Apoptosis in bovine cartilage bearings lubricated with different test solutions. The lower explant cartilage bearings were stained for active caspase-3 (red, left column), and nuclei were counterstained with DAPI (blue, middle column) following friction and wear testing. Images were merged to show colocalization of caspase-3 within cells (right column).
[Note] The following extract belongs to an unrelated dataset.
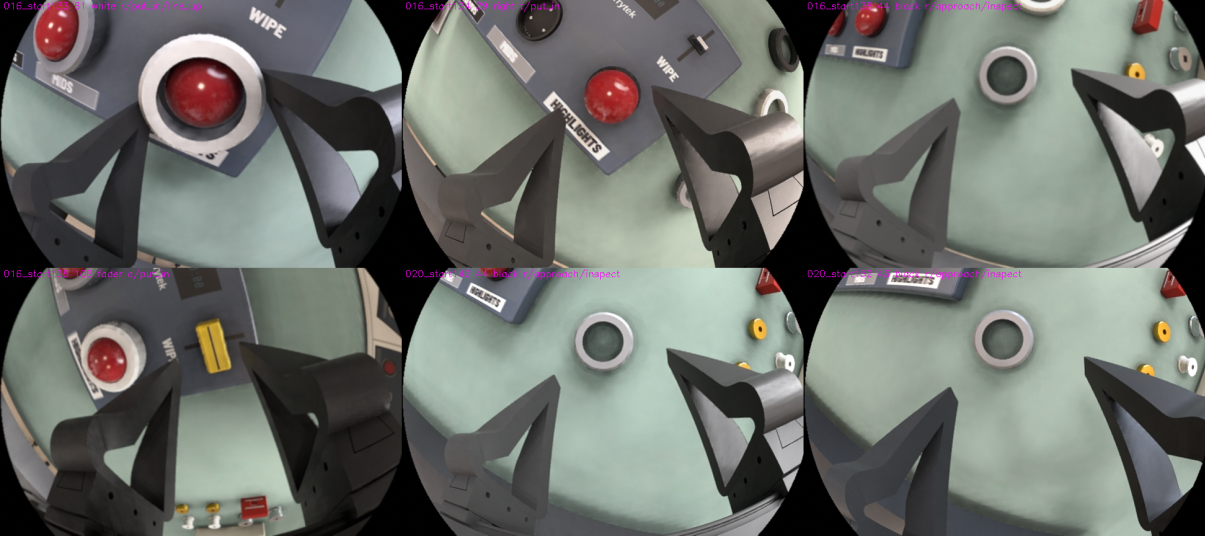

We observed many apoptotic cells in the superficial and upper middle zones of PBS and CACP-SF–lubricated samples, whereas few apoptotic cells were observed in the unloaded bearings and in bearings lubricated with HSL, HSF, or CACP-SF + HSL. (Scale bars, 100 μm.)

Fig. 4.

(A) Apoptosis in lower bovine cartilage bearings analyzed by zone. Cartilage explant bearings tested with PBS and CACP-SF had a greater number of cells positive for activated caspase-3 (brown, arrowheads) than bearings lubricated with HSL, HSF, or CACP-SF+HSL and unloaded bearings. Cells negative for activated caspase-3 are stained blue. TUNEL staining (brown) confirmed apoptosis in bearings lubricated with PBS and CACP-SF (arrowheads), but few cells were TUNEL positive in the bearings lubricated with HSL, HSF, or CACP-SF+HSL or in unloaded bearings. Cells negative for TUNEL are stained blue. (Scale bars, 100 μm.) (B) Percentage of activated caspase-3 in lower bovine cartilage bearings. Bearings tested with PBS and CACP-SF had significantly higher percentages of apoptotic cells in the superficial and upper middle zones compared with unloaded bearings and bearings lubricated with HSL and HSF. Error bars indicate SD. (C) Correlation of static COF and activated caspase-3 in zone A. A significant correlation (r² = 0.41) between static COF and activated caspase-3–positive cells in zone A (articular surface, 100 μm) was observed for the mechanically tested bearings, across the different lubricants.